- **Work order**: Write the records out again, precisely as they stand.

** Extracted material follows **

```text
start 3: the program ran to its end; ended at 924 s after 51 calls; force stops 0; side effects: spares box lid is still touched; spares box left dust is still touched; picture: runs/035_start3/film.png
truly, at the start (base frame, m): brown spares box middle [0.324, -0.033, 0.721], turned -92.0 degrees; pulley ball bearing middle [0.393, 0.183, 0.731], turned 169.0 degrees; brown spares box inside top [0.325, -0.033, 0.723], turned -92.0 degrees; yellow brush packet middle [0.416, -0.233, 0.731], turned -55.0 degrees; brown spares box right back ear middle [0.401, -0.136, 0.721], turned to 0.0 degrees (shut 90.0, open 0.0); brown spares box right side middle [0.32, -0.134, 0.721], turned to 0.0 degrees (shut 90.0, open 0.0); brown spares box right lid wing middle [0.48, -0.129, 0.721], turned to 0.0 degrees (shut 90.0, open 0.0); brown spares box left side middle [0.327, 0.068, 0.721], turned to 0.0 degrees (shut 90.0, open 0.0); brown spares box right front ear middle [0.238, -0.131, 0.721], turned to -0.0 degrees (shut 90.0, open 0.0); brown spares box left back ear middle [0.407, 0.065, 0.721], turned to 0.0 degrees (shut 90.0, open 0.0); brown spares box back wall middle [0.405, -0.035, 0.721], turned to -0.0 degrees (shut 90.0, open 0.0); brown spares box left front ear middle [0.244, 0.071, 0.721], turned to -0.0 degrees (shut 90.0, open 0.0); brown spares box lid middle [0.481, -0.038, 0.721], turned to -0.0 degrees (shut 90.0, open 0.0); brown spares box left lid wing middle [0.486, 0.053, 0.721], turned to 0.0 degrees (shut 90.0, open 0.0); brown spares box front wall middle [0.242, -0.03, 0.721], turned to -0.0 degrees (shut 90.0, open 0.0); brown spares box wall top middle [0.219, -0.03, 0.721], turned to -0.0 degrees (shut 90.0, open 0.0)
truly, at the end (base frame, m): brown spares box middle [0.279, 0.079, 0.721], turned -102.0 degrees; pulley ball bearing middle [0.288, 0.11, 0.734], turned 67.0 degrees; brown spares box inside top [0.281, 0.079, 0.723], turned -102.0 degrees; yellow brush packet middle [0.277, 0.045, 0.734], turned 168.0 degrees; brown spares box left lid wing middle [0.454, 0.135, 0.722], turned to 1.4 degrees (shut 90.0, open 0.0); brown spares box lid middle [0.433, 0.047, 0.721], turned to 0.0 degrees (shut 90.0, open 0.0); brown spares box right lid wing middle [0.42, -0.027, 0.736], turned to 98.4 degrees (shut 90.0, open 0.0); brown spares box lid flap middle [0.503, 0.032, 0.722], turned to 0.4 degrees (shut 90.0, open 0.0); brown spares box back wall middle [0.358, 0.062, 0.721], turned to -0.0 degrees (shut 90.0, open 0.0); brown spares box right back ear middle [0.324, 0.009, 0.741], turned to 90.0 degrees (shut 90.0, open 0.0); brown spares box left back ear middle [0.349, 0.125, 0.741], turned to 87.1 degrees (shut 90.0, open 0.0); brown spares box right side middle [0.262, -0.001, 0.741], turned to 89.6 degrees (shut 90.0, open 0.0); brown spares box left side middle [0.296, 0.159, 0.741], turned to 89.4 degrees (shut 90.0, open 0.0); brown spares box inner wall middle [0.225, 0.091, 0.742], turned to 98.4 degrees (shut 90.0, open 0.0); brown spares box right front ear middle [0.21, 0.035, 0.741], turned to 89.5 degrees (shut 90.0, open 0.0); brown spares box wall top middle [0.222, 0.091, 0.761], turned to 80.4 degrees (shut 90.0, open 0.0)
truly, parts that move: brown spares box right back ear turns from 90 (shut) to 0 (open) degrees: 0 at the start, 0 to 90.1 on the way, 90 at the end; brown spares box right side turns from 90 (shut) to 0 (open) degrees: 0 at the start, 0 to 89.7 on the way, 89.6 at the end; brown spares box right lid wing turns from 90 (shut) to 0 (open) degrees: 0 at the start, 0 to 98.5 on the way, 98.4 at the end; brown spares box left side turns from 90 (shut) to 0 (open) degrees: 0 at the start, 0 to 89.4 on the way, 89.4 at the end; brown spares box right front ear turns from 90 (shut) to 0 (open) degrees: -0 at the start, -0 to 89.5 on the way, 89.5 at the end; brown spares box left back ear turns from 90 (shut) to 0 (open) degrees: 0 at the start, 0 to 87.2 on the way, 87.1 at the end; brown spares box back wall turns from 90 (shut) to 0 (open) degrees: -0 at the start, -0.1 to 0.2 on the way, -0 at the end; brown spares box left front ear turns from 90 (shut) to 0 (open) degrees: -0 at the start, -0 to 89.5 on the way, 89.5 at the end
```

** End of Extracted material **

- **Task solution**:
```text
start 3: the program ran to its end; ended at 924 s after 51 calls; force stops 0; side effects: spares box lid is still touched; spares box left dust is still touched; picture: runs/035_start3/film.png
truly, at the start (base frame, m): brown spares box middle [0.324, -0.033, 0.721], turned -92.0 degrees; pulley ball bearing middle [0.393, 0.183, 0.731], turned 169.0 degrees; brown spares box inside top [0.325, -0.033, 0.723], turned -92.0 degrees; yellow brush packet middle [0.416, -0.233, 0.731], turned -55.0 degrees; brown spares box right back ear middle [0.401, -0.136, 0.721], turned to 0.0 degrees (shut 90.0, open 0.0); brown spares box right side middle [0.32, -0.134, 0.721], turned to 0.0 degrees (shut 90.0, open 0.0); brown spares box right lid wing middle [0.48, -0.129, 0.721], turned to 0.0 degrees (shut 90.0, open 0.0); brown spares box left side middle [0.327, 0.068, 0.721], turned to 0.0 degrees (shut 90.0, open 0.0); brown spares box right front ear middle [0.238, -0.131, 0.721], turned to -0.0 degrees (shut 90.0, open 0.0); brown spares box left back ear middle [0.407, 0.065, 0.721], turned to 0.0 degrees (shut 90.0, open 0.0); brown spares box back wall middle [0.405, -0.035, 0.721], turned to -0.0 degrees (shut 90.0, open 0.0); brown spares box left front ear middle [0.244, 0.071, 0.721], turned to -0.0 degrees (shut 90.0, open 0.0); brown spares box lid middle [0.481, -0.038, 0.721], turned to -0.0 degrees (shut 90.0, open 0.0); brown spares box left lid wing middle [0.486, 0.053, 0.721], turned to 0.0 degrees (shut 90.0, open 0.0); brown spares box front wall middle [0.242, -0.03, 0.721], turned to -0.0 degrees (shut 90.0, open 0.0); brown spares box wall top middle [0.219, -0.03, 0.721], turned to -0.0 degrees (shut 90.0, open 0.0)
truly, at the end (base frame, m): brown spares box middle [0.279, 0.079, 0.721], turned -102.0 degrees; pulley ball bearing middle [0.288, 0.11, 0.734], turned 67.0 degrees; brown spares box inside top [0.281, 0.079, 0.723], turned -102.0 degrees; yellow brush packet middle [0.277, 0.045, 0.734], turned 168.0 degrees; brown spares box left lid wing middle [0.454, 0.135, 0.722], turned to 1.4 degrees (shut 90.0, open 0.0); brown spares box lid middle [0.433, 0.047, 0.721], turned to 0.0 degrees (shut 90.0, open 0.0); brown spares box right lid wing middle [0.42, -0.027, 0.736], turned to 98.4 degrees (shut 90.0, open 0.0); brown spares box lid flap middle [0.503, 0.032, 0.722], turned to 0.4 degrees (shut 90.0, open 0.0); brown spares box back wall middle [0.358, 0.062, 0.721], turned to -0.0 degrees (shut 90.0, open 0.0); brown spares box right back ear middle [0.324, 0.009, 0.741], turned to 90.0 degrees (shut 90.0, open 0.0); brown spares box left back ear middle [0.349, 0.125, 0.741], turned to 87.1 degrees (shut 90.0, open 0.0); brown spares box right side middle [0.262, -0.001, 0.741], turned to 89.6 degrees (shut 90.0, open 0.0); brown spares box left side middle [0.296, 0.159, 0.741], turned to 89.4 degrees (shut 90.0, open 0.0); brown spares box inner wall middle [0.225, 0.091, 0.742], turned to 98.4 degrees (shut 90.0, open 0.0); brown spares box right front ear middle [0.21, 0.035, 0.741], turned to 89.5 degrees (shut 90.0, open 0.0); brown spares box wall top middle [0.222, 0.091, 0.761], turned to 80.4 degrees (shut 90.0, open 0.0)
truly, parts that move: brown spares box right back ear turns from 90 (shut) to 0 (open) degrees: 0 at the start, 0 to 90.1 on the way, 90 at the end; brown spares box right side turns from 90 (shut) to 0 (open) degrees: 0 at the start, 0 to 89.7 on the way, 89.6 at the end; brown spares box right lid wing turns from 90 (shut) to 0 (open) degrees: 0 at the start, 0 to 98.5 on the way, 98.4 at the end; brown spares box left side turns from 90 (shut) to 0 (open) degrees: 0 at the start, 0 to 89.4 on the way, 89.4 at the end; brown spares box right front ear turns from 90 (shut) to 0 (open) degrees: -0 at the start, -0 to 89.5 on the way, 89.5 at the end; brown spares box left back ear turns from 90 (shut) to 0 (open) degrees: 0 at the start, 0 to 87.2 on the way, 87.1 at the end; brown spares box back wall turns from 90 (shut) to 0 (open) degrees: -0 at the start, -0.1 to 0.2 on the way, -0 at the end; brown spares box left front ear turns from 90 (shut) to 0 (open) degrees: -0 at the start, -0 to 89.5 on the way, 89.5 at the end
```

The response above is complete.